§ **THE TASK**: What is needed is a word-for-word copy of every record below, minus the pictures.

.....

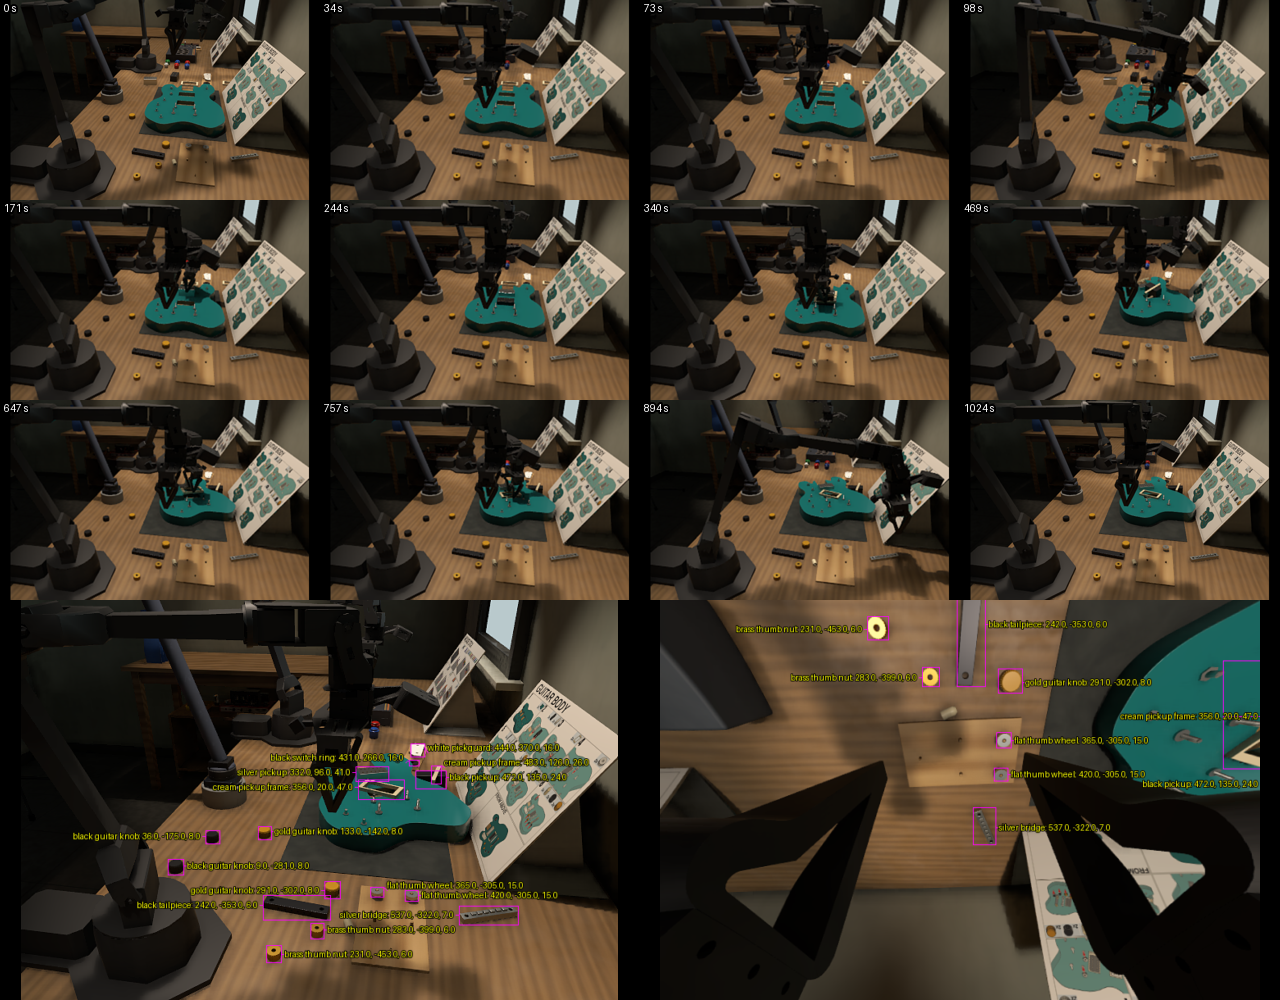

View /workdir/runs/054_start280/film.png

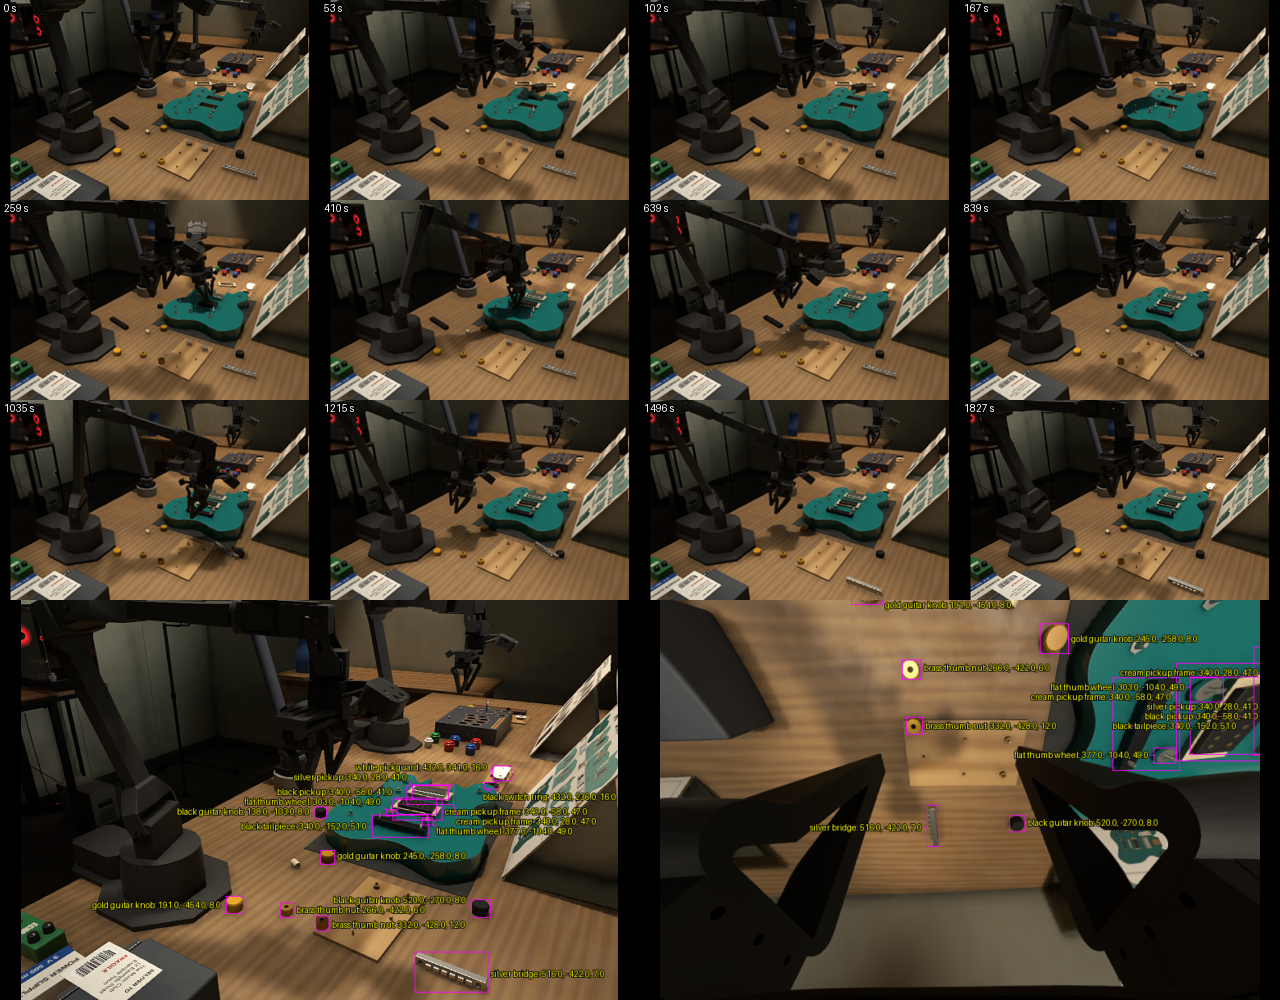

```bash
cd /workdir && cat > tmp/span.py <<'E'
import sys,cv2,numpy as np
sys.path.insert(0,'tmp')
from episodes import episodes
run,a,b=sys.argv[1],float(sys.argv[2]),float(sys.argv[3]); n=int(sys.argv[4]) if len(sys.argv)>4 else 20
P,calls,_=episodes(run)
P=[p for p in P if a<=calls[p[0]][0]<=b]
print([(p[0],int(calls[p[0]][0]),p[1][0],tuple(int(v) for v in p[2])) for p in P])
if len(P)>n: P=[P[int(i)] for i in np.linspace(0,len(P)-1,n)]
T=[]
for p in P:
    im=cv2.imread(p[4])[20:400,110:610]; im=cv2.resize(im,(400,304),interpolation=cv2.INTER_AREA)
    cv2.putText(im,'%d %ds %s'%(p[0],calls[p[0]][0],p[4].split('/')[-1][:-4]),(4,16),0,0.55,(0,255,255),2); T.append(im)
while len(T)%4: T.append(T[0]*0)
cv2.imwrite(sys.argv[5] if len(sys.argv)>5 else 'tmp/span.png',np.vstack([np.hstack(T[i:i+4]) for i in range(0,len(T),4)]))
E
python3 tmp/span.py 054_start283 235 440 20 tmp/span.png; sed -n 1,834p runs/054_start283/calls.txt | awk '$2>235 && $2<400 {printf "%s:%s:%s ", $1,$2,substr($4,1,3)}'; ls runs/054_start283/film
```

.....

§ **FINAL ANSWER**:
View /workdir/runs/054_start280/film.png


```bash
cd /workdir && cat > tmp/span.py <<'E'
import sys,cv2,numpy as np
sys.path.insert(0,'tmp')
from episodes import episodes
run,a,b=sys.argv[1],float(sys.argv[2]),float(sys.argv[3]); n=int(sys.argv[4]) if len(sys.argv)>4 else 20
P,calls,_=episodes(run)
P=[p for p in P if a<=calls[p[0]][0]<=b]
print([(p[0],int(calls[p[0]][0]),p[1][0],tuple(int(v) for v in p[2])) for p in P])
if len(P)>n: P=[P[int(i)] for i in np.linspace(0,len(P)-1,n)]
T=[]
for p in P:
    im=cv2.imread(p[4])[20:400,110:610]; im=cv2.resize(im,(400,304),interpolation=cv2.INTER_AREA)
    cv2.putText(im,'%d %ds %s'%(p[0],calls[p[0]][0],p[4].split('/')[-1][:-4]),(4,16),0,0.55,(0,255,255),2); T.append(im)
while len(T)%4: T.append(T[0]*0)
cv2.imwrite(sys.argv[5] if len(sys.argv)>5 else 'tmp/span.png',np.vstack([np.hstack(T[i:i+4]) for i in range(0,len(T),4)]))
E
python3 tmp/span.py 054_start283 235 440 20 tmp/span.png; sed -n 1,834p runs/054_start283/calls.txt | awk '$2>235 && $2<400 {printf "%s:%s:%s ", $1,$2,substr($4,1,3)}'; ls runs/054_start283/film
```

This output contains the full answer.